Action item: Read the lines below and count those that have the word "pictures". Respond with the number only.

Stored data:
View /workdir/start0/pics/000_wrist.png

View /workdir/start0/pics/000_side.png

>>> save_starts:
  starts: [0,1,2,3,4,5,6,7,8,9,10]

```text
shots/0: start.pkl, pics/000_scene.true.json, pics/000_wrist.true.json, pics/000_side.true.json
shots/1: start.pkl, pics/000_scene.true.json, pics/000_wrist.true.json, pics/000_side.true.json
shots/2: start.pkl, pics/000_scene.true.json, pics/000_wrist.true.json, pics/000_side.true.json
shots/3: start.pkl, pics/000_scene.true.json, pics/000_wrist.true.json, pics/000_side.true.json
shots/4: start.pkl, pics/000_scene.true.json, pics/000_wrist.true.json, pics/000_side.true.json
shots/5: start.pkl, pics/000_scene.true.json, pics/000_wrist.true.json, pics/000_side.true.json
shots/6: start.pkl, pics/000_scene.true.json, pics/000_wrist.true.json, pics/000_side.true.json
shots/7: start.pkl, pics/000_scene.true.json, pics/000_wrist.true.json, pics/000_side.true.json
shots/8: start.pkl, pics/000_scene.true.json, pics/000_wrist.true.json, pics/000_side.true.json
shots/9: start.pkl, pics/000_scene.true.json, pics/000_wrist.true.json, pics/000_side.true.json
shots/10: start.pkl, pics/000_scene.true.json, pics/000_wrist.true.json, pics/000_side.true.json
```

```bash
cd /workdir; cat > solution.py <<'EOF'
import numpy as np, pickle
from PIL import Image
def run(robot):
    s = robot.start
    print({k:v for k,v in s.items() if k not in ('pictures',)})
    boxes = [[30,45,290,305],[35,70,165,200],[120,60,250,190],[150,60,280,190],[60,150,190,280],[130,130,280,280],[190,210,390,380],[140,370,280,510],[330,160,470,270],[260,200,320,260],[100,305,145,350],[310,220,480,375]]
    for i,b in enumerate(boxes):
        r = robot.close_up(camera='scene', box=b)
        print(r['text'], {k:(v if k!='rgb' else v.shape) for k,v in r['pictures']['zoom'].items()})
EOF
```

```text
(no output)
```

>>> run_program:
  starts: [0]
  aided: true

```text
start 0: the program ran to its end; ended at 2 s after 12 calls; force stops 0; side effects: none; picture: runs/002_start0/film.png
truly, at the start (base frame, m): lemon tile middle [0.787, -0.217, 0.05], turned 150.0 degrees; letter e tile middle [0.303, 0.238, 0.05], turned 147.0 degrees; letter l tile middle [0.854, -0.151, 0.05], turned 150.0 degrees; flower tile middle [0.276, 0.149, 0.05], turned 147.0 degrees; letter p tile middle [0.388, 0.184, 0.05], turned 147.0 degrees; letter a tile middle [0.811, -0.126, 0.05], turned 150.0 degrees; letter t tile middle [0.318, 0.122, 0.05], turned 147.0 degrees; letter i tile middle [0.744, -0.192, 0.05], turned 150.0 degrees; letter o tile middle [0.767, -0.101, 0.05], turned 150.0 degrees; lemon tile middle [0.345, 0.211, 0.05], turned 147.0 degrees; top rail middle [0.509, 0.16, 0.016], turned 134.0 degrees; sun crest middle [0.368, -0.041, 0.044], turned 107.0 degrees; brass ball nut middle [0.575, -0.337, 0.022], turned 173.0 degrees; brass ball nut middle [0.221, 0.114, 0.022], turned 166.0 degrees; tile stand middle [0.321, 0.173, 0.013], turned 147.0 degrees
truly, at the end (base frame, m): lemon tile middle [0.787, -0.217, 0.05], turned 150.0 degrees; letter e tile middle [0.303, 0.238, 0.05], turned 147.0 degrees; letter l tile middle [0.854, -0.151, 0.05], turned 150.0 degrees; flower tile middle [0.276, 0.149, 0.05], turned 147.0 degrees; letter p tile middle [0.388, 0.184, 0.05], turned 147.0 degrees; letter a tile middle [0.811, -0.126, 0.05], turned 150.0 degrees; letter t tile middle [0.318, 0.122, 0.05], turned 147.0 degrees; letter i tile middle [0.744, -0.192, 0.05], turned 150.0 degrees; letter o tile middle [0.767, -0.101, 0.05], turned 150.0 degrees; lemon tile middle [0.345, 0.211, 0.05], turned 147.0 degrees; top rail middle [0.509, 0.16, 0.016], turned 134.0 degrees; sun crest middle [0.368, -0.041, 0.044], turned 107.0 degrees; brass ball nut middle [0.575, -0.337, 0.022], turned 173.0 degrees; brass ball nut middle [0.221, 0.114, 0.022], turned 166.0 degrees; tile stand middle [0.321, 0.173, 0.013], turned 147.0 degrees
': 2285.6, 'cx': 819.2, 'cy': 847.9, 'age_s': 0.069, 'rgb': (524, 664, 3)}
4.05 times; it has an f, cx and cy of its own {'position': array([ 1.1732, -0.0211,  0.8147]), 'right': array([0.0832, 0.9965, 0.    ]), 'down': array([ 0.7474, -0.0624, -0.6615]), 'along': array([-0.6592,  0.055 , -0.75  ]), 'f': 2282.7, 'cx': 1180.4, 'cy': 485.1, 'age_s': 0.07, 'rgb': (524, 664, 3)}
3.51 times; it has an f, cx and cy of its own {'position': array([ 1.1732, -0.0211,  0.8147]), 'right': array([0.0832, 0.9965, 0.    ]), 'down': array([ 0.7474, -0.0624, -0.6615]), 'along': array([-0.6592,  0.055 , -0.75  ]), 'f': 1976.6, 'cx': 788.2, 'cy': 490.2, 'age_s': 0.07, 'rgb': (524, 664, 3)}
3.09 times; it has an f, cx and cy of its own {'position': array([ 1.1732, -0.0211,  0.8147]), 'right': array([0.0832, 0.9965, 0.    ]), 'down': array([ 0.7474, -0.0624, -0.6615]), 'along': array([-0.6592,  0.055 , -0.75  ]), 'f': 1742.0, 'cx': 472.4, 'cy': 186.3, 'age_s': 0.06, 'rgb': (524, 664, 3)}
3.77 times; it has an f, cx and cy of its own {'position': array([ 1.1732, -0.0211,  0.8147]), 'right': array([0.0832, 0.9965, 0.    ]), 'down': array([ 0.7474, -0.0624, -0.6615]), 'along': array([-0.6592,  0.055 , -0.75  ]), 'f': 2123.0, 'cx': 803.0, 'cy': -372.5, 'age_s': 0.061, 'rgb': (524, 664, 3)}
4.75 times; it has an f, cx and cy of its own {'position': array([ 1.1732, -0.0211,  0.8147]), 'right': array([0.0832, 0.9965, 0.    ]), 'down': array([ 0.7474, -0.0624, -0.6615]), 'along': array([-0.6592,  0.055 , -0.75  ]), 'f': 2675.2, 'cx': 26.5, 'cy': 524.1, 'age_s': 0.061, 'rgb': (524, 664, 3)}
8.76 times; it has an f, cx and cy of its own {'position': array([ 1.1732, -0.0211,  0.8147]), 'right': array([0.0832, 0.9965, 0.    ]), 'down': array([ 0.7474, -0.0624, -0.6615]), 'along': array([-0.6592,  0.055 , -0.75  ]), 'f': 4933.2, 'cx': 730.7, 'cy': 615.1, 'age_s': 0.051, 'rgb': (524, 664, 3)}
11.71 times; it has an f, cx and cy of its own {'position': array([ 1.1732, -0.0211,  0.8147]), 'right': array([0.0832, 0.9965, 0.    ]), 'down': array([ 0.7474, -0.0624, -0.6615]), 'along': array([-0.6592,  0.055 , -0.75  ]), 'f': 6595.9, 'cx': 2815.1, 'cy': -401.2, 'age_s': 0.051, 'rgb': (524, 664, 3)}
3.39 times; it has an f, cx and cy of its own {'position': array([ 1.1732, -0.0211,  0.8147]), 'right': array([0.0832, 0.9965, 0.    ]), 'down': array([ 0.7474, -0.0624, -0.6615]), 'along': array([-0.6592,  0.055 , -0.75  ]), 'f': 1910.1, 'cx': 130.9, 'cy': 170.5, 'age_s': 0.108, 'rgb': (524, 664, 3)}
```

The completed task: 2